Guilt, in a word. Whether to have them at all (in my case this was always a resounding YES), and then when you do have them, how best to go about raising them and sending them out into the world as well mannered, kind, enthusiastic and adventurous individuals.

I have 3 offspring –  in 2 ‘batches’…I shall explain.

My eldest came into our lives in my late twenties  – I was a very young mum by today’s standards I suppose, but to my mind, just about perfect timing and perfect child. She stayed this way for most of her childhood (bar the odd tantrum, legs flailing on the floor of Sainsbury’s was one memorable occasion), and has now turned out into the most amazing young adult I know. Well I am biased, but what do you expect.

My second ‘batch’ came in the form of twins – a total shock to the system, especially as an 8 year gap meant the nappy days were kind of long forgotten. Twins gives you a perspective and a level of organisation in your life that is good enough to add to any CV under ‘key skills’. The perspective in terms of, wow, how easy just one baby was, to organisation, in terms of trying to just get out of the door before the shops close / day turns once again to night. Being a new mum to twins in my mid 30’s also gave me a level of reasoning where anyone with triplets was considered to be super human.

It has always fascinated me how kids are the product of both nature and nurture. We work hard at the nurture so we can make the best of their nature. How much of each produces the outcome of your efforts, remains the subject of much scientific research.

However, there is no manual, and there are many ways a modern parent can be derailed into feelings of guilt or inadequacy.

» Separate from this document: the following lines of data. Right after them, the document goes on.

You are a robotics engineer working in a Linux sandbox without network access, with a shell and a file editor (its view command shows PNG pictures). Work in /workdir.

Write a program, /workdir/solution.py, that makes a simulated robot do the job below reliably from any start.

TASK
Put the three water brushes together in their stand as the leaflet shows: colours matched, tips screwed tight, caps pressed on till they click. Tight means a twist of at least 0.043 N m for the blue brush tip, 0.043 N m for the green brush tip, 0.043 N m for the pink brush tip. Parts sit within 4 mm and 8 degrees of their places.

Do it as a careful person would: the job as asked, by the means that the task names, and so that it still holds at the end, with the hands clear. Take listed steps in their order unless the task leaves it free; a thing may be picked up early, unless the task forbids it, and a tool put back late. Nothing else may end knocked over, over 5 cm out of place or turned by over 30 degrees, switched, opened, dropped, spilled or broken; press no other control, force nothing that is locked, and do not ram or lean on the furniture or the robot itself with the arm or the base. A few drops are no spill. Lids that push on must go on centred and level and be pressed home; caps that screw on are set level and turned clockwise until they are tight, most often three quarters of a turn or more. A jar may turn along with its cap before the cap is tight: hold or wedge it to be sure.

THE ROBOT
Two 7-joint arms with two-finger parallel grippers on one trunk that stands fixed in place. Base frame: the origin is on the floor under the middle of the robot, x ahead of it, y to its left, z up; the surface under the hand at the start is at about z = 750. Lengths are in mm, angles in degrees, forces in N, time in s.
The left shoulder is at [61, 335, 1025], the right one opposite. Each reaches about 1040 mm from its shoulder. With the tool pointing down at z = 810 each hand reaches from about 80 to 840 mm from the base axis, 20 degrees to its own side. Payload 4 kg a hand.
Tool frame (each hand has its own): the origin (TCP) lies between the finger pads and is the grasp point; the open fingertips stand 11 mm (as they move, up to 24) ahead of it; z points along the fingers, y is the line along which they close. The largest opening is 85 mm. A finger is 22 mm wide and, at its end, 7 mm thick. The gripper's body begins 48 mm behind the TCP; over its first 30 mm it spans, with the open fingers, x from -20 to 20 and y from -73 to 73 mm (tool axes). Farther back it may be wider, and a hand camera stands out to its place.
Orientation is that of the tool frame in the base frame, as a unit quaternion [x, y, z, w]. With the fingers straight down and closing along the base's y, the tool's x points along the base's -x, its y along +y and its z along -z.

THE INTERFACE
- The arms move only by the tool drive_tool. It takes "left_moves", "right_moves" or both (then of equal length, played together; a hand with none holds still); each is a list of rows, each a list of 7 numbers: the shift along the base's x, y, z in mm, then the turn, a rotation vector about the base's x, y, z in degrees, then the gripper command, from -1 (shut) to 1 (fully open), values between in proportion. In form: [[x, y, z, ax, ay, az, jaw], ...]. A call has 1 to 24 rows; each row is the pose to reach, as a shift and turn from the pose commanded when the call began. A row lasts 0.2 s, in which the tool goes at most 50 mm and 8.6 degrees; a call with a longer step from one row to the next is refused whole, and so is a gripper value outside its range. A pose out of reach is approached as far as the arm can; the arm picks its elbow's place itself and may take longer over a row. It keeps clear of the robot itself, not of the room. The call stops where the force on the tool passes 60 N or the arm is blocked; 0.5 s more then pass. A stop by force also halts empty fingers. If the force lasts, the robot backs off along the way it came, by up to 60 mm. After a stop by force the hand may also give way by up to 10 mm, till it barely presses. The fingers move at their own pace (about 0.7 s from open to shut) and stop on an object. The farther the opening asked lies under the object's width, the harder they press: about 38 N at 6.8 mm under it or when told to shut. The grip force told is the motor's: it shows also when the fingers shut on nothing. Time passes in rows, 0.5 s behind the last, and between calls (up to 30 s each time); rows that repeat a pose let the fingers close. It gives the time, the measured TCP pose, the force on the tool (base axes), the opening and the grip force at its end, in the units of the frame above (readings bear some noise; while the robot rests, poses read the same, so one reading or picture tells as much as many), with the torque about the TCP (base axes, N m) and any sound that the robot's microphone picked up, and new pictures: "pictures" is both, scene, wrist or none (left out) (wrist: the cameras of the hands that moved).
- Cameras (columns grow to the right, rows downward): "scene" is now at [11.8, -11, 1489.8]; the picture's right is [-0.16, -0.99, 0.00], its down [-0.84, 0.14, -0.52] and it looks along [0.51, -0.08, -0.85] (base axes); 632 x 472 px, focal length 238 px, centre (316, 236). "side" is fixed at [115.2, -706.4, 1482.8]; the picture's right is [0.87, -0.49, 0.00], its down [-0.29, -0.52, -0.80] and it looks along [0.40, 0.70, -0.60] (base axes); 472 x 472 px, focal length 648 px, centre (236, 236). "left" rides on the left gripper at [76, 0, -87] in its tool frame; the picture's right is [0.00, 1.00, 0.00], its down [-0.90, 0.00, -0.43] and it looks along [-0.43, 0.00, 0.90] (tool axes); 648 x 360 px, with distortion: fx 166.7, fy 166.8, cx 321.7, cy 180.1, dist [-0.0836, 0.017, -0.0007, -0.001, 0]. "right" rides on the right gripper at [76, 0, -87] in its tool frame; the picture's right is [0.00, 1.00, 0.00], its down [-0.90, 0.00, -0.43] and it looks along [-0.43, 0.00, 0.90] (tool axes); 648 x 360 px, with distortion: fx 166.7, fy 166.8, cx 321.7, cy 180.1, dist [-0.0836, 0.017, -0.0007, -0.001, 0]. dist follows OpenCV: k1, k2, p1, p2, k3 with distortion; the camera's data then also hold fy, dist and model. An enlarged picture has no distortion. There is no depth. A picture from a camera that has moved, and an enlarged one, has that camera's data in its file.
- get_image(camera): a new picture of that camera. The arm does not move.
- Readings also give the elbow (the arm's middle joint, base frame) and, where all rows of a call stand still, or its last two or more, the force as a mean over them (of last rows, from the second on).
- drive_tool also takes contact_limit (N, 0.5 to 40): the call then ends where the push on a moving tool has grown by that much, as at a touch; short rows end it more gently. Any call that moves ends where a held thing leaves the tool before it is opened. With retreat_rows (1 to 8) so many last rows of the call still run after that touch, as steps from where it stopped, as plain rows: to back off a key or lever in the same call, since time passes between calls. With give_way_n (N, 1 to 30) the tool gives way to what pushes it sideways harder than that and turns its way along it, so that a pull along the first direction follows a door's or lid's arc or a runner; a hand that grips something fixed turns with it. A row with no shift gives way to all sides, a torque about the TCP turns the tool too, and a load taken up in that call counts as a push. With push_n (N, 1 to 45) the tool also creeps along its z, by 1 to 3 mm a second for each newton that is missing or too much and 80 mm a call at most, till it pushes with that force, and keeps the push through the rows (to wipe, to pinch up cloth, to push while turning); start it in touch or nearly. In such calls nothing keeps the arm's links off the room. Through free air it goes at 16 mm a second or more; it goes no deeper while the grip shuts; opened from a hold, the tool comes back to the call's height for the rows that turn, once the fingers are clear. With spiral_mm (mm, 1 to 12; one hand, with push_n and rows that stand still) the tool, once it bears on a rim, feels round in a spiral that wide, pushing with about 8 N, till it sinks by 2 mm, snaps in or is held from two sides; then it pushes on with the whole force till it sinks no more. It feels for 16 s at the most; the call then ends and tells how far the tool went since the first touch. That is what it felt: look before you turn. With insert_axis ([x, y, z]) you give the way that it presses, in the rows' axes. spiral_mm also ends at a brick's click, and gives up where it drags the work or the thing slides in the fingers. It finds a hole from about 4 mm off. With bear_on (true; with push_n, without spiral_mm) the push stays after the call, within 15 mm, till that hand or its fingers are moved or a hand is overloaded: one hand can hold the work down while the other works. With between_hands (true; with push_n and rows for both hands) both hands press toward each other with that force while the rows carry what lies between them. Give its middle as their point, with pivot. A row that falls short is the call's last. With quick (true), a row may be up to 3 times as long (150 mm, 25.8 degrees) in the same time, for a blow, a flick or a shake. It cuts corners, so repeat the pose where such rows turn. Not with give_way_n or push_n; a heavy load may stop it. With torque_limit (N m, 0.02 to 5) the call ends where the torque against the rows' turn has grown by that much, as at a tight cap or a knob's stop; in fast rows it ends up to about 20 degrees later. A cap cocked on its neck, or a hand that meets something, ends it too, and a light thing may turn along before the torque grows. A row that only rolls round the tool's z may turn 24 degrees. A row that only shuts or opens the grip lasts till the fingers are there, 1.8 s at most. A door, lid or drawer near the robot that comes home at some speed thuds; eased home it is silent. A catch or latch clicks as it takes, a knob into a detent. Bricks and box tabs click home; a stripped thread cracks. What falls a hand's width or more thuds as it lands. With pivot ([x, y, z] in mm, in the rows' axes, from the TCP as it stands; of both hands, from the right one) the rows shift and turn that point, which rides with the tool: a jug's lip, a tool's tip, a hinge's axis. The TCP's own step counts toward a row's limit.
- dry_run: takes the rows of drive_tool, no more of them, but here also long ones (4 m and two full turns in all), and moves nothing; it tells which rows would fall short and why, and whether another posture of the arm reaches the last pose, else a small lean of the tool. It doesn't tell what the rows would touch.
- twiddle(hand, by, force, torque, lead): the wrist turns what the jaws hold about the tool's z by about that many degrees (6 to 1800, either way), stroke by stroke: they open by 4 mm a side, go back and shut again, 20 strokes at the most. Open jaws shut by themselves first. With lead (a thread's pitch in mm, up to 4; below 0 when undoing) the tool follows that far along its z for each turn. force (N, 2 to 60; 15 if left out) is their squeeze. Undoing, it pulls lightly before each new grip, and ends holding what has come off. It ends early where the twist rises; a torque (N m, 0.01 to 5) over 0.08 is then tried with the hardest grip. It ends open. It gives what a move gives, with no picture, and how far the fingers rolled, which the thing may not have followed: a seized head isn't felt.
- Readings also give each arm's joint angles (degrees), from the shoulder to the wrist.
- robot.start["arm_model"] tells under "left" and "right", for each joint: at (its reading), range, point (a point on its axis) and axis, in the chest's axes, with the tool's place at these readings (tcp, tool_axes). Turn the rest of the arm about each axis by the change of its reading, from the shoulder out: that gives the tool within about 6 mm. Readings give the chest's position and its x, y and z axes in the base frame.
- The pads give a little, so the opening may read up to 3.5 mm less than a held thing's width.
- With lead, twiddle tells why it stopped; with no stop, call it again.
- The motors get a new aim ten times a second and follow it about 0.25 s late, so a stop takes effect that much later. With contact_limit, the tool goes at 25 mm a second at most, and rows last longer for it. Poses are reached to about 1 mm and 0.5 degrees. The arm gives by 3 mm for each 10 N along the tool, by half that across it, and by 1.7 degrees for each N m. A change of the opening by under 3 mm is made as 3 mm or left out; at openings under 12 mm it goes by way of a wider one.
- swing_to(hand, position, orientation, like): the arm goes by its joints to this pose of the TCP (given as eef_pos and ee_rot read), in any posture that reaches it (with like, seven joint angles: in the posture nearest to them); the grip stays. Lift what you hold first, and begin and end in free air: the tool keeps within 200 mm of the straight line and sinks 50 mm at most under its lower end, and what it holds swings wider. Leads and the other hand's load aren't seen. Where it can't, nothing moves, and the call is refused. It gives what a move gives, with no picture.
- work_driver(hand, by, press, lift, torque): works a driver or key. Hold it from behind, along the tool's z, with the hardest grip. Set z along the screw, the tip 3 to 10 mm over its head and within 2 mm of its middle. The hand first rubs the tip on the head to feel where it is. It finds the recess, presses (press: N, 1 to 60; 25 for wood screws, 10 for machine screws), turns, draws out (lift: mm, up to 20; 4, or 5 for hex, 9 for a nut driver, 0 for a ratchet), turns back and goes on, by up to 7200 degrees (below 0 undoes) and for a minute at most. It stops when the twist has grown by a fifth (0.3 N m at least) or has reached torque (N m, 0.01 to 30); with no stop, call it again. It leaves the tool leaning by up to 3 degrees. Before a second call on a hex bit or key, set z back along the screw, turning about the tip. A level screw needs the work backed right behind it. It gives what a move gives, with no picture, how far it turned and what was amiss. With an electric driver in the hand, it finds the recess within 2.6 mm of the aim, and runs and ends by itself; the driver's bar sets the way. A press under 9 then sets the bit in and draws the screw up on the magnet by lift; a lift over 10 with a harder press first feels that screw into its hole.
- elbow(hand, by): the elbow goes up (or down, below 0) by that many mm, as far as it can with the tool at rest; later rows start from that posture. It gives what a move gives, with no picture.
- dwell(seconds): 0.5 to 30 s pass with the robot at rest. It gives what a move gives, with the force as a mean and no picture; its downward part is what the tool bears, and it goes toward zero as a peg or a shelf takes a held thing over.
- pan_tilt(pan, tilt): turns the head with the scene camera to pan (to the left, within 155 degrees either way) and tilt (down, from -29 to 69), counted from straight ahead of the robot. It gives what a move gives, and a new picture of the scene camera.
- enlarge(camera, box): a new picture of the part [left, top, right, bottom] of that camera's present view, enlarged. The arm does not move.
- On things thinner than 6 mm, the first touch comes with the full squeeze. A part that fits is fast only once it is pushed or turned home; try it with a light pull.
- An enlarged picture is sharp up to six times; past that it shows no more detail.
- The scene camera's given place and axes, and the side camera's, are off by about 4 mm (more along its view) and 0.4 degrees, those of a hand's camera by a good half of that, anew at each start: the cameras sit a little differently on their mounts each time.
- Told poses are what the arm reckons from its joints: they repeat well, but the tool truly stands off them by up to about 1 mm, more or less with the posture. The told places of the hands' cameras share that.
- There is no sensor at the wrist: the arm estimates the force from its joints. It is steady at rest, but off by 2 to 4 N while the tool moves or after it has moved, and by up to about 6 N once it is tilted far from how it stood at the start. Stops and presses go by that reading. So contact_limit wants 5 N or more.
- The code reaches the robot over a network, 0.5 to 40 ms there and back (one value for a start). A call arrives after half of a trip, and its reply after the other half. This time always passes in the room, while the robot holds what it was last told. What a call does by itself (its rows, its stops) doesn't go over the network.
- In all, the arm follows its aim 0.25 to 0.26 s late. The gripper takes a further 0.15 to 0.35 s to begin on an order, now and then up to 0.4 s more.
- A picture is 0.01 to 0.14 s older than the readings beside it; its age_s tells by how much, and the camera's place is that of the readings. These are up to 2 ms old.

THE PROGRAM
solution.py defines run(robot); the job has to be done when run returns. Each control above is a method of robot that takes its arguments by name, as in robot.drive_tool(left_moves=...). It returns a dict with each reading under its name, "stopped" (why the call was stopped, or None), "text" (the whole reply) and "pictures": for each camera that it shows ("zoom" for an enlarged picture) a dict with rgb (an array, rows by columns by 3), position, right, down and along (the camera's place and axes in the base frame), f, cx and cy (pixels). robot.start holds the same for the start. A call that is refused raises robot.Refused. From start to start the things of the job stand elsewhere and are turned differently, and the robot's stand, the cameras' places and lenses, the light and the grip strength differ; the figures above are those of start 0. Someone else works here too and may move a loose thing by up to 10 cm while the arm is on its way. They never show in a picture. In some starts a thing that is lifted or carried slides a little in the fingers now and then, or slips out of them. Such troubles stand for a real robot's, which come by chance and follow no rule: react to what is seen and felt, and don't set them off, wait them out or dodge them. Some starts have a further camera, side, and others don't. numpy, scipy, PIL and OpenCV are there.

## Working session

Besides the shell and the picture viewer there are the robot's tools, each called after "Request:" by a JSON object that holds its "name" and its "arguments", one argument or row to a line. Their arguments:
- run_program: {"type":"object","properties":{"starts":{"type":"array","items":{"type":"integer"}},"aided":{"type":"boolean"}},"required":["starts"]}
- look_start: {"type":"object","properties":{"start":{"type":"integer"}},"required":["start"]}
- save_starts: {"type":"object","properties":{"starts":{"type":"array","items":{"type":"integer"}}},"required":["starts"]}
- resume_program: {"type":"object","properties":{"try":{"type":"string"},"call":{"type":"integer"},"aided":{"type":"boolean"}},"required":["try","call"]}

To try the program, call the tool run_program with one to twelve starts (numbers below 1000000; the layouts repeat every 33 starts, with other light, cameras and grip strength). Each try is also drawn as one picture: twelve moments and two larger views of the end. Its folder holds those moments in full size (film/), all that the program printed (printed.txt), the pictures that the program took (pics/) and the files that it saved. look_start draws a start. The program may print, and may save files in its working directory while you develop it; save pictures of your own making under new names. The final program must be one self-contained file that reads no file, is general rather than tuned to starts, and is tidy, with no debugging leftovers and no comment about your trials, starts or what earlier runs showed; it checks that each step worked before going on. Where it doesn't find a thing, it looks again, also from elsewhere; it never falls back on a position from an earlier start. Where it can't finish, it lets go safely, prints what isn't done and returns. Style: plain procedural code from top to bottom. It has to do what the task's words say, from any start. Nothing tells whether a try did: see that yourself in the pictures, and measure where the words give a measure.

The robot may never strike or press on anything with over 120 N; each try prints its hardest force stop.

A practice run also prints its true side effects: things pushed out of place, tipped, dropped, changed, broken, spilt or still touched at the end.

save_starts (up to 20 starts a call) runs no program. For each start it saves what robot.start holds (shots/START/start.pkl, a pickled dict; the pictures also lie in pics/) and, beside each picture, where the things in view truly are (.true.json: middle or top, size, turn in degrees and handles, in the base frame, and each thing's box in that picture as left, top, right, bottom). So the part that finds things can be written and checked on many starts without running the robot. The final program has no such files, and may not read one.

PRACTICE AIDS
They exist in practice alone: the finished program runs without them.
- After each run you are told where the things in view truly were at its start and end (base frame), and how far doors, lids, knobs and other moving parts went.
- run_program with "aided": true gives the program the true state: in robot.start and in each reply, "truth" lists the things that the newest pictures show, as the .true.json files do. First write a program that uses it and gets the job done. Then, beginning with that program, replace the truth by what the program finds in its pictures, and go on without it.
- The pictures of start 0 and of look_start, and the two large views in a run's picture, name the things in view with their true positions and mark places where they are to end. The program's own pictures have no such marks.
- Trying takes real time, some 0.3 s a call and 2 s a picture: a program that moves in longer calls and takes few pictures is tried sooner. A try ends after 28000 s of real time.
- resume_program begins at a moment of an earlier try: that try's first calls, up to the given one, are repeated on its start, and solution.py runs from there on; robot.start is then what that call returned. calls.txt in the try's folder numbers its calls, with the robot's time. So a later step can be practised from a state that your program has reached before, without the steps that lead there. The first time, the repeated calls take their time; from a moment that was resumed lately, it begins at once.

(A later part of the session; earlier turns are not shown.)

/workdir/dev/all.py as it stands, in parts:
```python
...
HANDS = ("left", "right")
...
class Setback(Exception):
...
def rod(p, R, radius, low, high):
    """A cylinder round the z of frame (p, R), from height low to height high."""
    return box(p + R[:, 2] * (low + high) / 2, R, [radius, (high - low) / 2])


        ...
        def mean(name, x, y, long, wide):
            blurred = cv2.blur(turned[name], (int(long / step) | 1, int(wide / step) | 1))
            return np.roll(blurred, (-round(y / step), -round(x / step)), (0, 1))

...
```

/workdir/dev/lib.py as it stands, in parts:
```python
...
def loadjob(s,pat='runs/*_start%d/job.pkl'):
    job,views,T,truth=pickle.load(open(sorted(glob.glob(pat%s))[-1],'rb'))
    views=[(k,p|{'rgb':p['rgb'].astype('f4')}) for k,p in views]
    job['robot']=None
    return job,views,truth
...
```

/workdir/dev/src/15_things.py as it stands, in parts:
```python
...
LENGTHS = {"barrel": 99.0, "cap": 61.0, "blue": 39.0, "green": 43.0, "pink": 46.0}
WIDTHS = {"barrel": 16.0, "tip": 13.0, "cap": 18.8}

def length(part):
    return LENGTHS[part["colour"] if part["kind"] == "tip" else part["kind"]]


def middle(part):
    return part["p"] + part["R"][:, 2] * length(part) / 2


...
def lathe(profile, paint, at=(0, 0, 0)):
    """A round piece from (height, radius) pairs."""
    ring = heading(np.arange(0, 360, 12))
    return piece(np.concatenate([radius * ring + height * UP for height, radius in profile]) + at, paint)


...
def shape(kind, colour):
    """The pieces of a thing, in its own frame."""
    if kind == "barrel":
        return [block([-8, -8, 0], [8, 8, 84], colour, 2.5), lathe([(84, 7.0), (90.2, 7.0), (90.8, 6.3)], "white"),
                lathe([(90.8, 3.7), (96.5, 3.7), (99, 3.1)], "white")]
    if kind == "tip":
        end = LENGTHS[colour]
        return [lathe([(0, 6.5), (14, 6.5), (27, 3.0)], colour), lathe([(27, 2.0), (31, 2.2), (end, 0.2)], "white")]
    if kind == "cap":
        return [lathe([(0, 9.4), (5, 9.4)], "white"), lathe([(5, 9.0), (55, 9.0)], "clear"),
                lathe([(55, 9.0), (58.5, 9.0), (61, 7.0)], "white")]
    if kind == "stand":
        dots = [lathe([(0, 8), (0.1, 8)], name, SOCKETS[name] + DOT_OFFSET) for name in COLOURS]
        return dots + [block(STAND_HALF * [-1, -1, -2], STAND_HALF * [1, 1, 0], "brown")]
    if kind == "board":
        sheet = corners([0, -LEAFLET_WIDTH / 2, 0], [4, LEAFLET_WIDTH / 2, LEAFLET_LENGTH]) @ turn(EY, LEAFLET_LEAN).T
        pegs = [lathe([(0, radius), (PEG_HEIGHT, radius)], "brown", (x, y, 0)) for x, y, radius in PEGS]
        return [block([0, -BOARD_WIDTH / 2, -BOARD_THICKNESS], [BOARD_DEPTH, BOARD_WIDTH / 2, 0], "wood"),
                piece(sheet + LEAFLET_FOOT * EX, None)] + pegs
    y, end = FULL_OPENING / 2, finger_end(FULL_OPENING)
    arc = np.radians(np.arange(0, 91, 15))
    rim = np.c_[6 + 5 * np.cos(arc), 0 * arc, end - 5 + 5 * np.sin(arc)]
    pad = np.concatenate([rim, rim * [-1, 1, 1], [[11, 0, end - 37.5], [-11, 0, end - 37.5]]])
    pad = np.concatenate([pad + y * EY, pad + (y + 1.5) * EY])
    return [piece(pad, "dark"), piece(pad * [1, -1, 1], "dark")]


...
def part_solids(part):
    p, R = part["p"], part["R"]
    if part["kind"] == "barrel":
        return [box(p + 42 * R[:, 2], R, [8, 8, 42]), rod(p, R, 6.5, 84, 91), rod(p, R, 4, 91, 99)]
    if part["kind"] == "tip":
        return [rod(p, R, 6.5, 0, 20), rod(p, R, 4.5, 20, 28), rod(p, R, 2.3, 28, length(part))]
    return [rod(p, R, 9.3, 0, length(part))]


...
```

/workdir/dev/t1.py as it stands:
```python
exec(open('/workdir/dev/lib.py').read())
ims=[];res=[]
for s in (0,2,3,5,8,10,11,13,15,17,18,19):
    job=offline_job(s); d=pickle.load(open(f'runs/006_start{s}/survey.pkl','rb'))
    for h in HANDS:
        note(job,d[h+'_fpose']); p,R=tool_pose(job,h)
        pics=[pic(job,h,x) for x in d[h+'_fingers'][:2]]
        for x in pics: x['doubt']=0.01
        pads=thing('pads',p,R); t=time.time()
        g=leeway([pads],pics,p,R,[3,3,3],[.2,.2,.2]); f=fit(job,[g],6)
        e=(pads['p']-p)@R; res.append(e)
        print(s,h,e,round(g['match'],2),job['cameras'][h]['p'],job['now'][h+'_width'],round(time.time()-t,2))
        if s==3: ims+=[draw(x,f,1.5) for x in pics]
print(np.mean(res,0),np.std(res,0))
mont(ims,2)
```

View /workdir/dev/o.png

Social media is a great breeding ground for this one – how many times do we look at others’ profiles, posts and pictures and feel guilty that X has spent the weekend doing ground-breaking craft projects / scaling mountains / baking, baking and more baking with the kids, all fuelled by nutritious wholesome home-made dinners whilst dressed in Cath Kidston or Joules clothing.

Then, on top of all of that, supervising the execution of all homework on time, (plus extra work), and sending them to school on a Monday morning with clean, ironed uniform and a packed lunch Jamie Oliver would be proud of, whilst we have been festering under a mountain of chores, catching up on sleep and battling with a feeling of mass guilt about all of the above.

I know I’m not alone in this one but when you send your child to school with a shop bought fancy dress outfit for World Book Day for the umpteenth time instead of lovingly crafting one by candlelight in the wee small hours, you do tend to feel a little bit shabby perhaps. The ‘Unmumsymum’ got there first however, and all we can do is cheer her on and smile knowingly.

But enough of this competitive parenting nonsense, what really matters most is having happy, well adjusted kids. and on that front I reckon I’m doing just fine.